I Kings 19:11-12: "11 And he said, Go forth, and stand upon the mount before the LORD. And, behold, the LORD passed by, and a great and strong wind rent the mountains, and brake in pieces the rocks before the LORD; but the LORD was not in the wind: and after the wind an earthquake; but the LORD was not in the earthquake: 12 And after the earthquake a fire; but the LORD was not in the fire: and after the fire a still small voice."

I'm reasonably certain that the irony was unintentional.

Posted by Blog Jones at 12:33 PM | Comments (0) | Category: Religion

November 19, 2004

This is encouraging: Dr. Rice and Gun Rights

According to The Volokh Conspiracy, Dr. Condi Rice is a strong supporter of gun rights, primarily as a result of childhood experiences where her family needed guns to defend themselves against "white vigilantes" in the 1960's.

Good, good. I like guns. I don't actually *own* one, and I've never fired anything heavier than a BB gun, but I like 'em. I intend to get a concealed weapons permit soon after I turn 21. That should give me plenty of time to research my options as weapons go.

It was also good to see the Assault Weapons Ban (aka the ban on scary rifles) go away.

And it's good to see people at the top of the government who take an "absolutist" position on the 2nd ammendment. I don't know a lot about Dr. Rice, but the more I've learned, the more I like about her positions.

Posted by Blog Jones at 09:37 PM | Comments (0) | Category: Politics

The Answer

You know in school when someone is trying to get a group of people to do something and he says "What are they going to do, suspend all of us?"

The answer is Yes.

Posted by Blog Jones at 04:35 PM | Comments (0) | Category: The "Lighter Side"

The Dieting Backlash Continues..

MSNBC reports that Hardee's has launched the new Monster Thickburger.

I think that this 1420 calorie cheesburger is part of a larger backlash against health food. Think about it. A lot of people are tired of everyone offering their unwanted--and oftentimes inaccurate--advice about what they should be eating. That's why you'll see this burger and Hungry Man dinners. (Key Quote: " The only male brand you need. 'I know what I like and I like a lot of it.' 'It's good to be full.'")

In fact, there's a *lot* of social pestering from TV and government sources.
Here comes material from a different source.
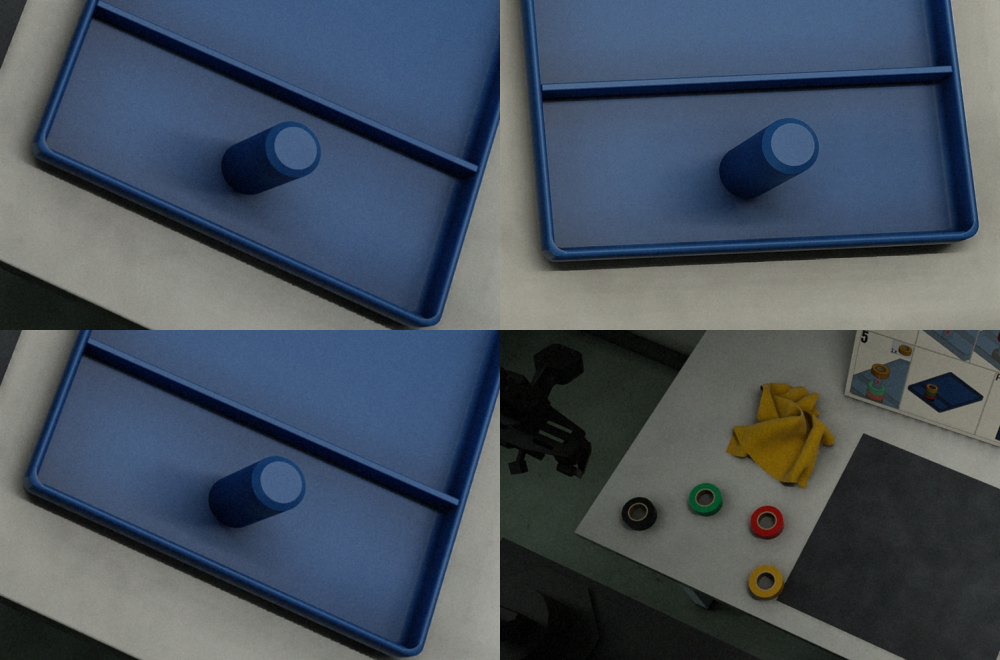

Don't smoke, don't drink, don't eat fatty foods, don't speed, don't open an umbrella indoors, etc. People, by nature, don't like to be told what to do every minute of every day. Just leave us alone already!

Posted by Blog Jones at 03:45 PM | Comments (0) | Category: Other News

November 17, 2004

Yay! My Website is Back!

Whatever server my website is on over at Verve Hosting went down for several hours today. According to their announcement, a "fiber ring" owned by MCI in Virginia had been cut by accident. But anyways, if you tried to visit and couldn't, I'm back now.
Posted by Blog Jones at 08:57 PM | Comments (0) | Category:

November 15, 2004

Silly Brits!

I could never live in Britain; not only do they ban self defense, and not only do they require licenses to own TV's, but now this new development: Samizdata reports that now the British government is considering banning buy one get one free programs at supermarkets.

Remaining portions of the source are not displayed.